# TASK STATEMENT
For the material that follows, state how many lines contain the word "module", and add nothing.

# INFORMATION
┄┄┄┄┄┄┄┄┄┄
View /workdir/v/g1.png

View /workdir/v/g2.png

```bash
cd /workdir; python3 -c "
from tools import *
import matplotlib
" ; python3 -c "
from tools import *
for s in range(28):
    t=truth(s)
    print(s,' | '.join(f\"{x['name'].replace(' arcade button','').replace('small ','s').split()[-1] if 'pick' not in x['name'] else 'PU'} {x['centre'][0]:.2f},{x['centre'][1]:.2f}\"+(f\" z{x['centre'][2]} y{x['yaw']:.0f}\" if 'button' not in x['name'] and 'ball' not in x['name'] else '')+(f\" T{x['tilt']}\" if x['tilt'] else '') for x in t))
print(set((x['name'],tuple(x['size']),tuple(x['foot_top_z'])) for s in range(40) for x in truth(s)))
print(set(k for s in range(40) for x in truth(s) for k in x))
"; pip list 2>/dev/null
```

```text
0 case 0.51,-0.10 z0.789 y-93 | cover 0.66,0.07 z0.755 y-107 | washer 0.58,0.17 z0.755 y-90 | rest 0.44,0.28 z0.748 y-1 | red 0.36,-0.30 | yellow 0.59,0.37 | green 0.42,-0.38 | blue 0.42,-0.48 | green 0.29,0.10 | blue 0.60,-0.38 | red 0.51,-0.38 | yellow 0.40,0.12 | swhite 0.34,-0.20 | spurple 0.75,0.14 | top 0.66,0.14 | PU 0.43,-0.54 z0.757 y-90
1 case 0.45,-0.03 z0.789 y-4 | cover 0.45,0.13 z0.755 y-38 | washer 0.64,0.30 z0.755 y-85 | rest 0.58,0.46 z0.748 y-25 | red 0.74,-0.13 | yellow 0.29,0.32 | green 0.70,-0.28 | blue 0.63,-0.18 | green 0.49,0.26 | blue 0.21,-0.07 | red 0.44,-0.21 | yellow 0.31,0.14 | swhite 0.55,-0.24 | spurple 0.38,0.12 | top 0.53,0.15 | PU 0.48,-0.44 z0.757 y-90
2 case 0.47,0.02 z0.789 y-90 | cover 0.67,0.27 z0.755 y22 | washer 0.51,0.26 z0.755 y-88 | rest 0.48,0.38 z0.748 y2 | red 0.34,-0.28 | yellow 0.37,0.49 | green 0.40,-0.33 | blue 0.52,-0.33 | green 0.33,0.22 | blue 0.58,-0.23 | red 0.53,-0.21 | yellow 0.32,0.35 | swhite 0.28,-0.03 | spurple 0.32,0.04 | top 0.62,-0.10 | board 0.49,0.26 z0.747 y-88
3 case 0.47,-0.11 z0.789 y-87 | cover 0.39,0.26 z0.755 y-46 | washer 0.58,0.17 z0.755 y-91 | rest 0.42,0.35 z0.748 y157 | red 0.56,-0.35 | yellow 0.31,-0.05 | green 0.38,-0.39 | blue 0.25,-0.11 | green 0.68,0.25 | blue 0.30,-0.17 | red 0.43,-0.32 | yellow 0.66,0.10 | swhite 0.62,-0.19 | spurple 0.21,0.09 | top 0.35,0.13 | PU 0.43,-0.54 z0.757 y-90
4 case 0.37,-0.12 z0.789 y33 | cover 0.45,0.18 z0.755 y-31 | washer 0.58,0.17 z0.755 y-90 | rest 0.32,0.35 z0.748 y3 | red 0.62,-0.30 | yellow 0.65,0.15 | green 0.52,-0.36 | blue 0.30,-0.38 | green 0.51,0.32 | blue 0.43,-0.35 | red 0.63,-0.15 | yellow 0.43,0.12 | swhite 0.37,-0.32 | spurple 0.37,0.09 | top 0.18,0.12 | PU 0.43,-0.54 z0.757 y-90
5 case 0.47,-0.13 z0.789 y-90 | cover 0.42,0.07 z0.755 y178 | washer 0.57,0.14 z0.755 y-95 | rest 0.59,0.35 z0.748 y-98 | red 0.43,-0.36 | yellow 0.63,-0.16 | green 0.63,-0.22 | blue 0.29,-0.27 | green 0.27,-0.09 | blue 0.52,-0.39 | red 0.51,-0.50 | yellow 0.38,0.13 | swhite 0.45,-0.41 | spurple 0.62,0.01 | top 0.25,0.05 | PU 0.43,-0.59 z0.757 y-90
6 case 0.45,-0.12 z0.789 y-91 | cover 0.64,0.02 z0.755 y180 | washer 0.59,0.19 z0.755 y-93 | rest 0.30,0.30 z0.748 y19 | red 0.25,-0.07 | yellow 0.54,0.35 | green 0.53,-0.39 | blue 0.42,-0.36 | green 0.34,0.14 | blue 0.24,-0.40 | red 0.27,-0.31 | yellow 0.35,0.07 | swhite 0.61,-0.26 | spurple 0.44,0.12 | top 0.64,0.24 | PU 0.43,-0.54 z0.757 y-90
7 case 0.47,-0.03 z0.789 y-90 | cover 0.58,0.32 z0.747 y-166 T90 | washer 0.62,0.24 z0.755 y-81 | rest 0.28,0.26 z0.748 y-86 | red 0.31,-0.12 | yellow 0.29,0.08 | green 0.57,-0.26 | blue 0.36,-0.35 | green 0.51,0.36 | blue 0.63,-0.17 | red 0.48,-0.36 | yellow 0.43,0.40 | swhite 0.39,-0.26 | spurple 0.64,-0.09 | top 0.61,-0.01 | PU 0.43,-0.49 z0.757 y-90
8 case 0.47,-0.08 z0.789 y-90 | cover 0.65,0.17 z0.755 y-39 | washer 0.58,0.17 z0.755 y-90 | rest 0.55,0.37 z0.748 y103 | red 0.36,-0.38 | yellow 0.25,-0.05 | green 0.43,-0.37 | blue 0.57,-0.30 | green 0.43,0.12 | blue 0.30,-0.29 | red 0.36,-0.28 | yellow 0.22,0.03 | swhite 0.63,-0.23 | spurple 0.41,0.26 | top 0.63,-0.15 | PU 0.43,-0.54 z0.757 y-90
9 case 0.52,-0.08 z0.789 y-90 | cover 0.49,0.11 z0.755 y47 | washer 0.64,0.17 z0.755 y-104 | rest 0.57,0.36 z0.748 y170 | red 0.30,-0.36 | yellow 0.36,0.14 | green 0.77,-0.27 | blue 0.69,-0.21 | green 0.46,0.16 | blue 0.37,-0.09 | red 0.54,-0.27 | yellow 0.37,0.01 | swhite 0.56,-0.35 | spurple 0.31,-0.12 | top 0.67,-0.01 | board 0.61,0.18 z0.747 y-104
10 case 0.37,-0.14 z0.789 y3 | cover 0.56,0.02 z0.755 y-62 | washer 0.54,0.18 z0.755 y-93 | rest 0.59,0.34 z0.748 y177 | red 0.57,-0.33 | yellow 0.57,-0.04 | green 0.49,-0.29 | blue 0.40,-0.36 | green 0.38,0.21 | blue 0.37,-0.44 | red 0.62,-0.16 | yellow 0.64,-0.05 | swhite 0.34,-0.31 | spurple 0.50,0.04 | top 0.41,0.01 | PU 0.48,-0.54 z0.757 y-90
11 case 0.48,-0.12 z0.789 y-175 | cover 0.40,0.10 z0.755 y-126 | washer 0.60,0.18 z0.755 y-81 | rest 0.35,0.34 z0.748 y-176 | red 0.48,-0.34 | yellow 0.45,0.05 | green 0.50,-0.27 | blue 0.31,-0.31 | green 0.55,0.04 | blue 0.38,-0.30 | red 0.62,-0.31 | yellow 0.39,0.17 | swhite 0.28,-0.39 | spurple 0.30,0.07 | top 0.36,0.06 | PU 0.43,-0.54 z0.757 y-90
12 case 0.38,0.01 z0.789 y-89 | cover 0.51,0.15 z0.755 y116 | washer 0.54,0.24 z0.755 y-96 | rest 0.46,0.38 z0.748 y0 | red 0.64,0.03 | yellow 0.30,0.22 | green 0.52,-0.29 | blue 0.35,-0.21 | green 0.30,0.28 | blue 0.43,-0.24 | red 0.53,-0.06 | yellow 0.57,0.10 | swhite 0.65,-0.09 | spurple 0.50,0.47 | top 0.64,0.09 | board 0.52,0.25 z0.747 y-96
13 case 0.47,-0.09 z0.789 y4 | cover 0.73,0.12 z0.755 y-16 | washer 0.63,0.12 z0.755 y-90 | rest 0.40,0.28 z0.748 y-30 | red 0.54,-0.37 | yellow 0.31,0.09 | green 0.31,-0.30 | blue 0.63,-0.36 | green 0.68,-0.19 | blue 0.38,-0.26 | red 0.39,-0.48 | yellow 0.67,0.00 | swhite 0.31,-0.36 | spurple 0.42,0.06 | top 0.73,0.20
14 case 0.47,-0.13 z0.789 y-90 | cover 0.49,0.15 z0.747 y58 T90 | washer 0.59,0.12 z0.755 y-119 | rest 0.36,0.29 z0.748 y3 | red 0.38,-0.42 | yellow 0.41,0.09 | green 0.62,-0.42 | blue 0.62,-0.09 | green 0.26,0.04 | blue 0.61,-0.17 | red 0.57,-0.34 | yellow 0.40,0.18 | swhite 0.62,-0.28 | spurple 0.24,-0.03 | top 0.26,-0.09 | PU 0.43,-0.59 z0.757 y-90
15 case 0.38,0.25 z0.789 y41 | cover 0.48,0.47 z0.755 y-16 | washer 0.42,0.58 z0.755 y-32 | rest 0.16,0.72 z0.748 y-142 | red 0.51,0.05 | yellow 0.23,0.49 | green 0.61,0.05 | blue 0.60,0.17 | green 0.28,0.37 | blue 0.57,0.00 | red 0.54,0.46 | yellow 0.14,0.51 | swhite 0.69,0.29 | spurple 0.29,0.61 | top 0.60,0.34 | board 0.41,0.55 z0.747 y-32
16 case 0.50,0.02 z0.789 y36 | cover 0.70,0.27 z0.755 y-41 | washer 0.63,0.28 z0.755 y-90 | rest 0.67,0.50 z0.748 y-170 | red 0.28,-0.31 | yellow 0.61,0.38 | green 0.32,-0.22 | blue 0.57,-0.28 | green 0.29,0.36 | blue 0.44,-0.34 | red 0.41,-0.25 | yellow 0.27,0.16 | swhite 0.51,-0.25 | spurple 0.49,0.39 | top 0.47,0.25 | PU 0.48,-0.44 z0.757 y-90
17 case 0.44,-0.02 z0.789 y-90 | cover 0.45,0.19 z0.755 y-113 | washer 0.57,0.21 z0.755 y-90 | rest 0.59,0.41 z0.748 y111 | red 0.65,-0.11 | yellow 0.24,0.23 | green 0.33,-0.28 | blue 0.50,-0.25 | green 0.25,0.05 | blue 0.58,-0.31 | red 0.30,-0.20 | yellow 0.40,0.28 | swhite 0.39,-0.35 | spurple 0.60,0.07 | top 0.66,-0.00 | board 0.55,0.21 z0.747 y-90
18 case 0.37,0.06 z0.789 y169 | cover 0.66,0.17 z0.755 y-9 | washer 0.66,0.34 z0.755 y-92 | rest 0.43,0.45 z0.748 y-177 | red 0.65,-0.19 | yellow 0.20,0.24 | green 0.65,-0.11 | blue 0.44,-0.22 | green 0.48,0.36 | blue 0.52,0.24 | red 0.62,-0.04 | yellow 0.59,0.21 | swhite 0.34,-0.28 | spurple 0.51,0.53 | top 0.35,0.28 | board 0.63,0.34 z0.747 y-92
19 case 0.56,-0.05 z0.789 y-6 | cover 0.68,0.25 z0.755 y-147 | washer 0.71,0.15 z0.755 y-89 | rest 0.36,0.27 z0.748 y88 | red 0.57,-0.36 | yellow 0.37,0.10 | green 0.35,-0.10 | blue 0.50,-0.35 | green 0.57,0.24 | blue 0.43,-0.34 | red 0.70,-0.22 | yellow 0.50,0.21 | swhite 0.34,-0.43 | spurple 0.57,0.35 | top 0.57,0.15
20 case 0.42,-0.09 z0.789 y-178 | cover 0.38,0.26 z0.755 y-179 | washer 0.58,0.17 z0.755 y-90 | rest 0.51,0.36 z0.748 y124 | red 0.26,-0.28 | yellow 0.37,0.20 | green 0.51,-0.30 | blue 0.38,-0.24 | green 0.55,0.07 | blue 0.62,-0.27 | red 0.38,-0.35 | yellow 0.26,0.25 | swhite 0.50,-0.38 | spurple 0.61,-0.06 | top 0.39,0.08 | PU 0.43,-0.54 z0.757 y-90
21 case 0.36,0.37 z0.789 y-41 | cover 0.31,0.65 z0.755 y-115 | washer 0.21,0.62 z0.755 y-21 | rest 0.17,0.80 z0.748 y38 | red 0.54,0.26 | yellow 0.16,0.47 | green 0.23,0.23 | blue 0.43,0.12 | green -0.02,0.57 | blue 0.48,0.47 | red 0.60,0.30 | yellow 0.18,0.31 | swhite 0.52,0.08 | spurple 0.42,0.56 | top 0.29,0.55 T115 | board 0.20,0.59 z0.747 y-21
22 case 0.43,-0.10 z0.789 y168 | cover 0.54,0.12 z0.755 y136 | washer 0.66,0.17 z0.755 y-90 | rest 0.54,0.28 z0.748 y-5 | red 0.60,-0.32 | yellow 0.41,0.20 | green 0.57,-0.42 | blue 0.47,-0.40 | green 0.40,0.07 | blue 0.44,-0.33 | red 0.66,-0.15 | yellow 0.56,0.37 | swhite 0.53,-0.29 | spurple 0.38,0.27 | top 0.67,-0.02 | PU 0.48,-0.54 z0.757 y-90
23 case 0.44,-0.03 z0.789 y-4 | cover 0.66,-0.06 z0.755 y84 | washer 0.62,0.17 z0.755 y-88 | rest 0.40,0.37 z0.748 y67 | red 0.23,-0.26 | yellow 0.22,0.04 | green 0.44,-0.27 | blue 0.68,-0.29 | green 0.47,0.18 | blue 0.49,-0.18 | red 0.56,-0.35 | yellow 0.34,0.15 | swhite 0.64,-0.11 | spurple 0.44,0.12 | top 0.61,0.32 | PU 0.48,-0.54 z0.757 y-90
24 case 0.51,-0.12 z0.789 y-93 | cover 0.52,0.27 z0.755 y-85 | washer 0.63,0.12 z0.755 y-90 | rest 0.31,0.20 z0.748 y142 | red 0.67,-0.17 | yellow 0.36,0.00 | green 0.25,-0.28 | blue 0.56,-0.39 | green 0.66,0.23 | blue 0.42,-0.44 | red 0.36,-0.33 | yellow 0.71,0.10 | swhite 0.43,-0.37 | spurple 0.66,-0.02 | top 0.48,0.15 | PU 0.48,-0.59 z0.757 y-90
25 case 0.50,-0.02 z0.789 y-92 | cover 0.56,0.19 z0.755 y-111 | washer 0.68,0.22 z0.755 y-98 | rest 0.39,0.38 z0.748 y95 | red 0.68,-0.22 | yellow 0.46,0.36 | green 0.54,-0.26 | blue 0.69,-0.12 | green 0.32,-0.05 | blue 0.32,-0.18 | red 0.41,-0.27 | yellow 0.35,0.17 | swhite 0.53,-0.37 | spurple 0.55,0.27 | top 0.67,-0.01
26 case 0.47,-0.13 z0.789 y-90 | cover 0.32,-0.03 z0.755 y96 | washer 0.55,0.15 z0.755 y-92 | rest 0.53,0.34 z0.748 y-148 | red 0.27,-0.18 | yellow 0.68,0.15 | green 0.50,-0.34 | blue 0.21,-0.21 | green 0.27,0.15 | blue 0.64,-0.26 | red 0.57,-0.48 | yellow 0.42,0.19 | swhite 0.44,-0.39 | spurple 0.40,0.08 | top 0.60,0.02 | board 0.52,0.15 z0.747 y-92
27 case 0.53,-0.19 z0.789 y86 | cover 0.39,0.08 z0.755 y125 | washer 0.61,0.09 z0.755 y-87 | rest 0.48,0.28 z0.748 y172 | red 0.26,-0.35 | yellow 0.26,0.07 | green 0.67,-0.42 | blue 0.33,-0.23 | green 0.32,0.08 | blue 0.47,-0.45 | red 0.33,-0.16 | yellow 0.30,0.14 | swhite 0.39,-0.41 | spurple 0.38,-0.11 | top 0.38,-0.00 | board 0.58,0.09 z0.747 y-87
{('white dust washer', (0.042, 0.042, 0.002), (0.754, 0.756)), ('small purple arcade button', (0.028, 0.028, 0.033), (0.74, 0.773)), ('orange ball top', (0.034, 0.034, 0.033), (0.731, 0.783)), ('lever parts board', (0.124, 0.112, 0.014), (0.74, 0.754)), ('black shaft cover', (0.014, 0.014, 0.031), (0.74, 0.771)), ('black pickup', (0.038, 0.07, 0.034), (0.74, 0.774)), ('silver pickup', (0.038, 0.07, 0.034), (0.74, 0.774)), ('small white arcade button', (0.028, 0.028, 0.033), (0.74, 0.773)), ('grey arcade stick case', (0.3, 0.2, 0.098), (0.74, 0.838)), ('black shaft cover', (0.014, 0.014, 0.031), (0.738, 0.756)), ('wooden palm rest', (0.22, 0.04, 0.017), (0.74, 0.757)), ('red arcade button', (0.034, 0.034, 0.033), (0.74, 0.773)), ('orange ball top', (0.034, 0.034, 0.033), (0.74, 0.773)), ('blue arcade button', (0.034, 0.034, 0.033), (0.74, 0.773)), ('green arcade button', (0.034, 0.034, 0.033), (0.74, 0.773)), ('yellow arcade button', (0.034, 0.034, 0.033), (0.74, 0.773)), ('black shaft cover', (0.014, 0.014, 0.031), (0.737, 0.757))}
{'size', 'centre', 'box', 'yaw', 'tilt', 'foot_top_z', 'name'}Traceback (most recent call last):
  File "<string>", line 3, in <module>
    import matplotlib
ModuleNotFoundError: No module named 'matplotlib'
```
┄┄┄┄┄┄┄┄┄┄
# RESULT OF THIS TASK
2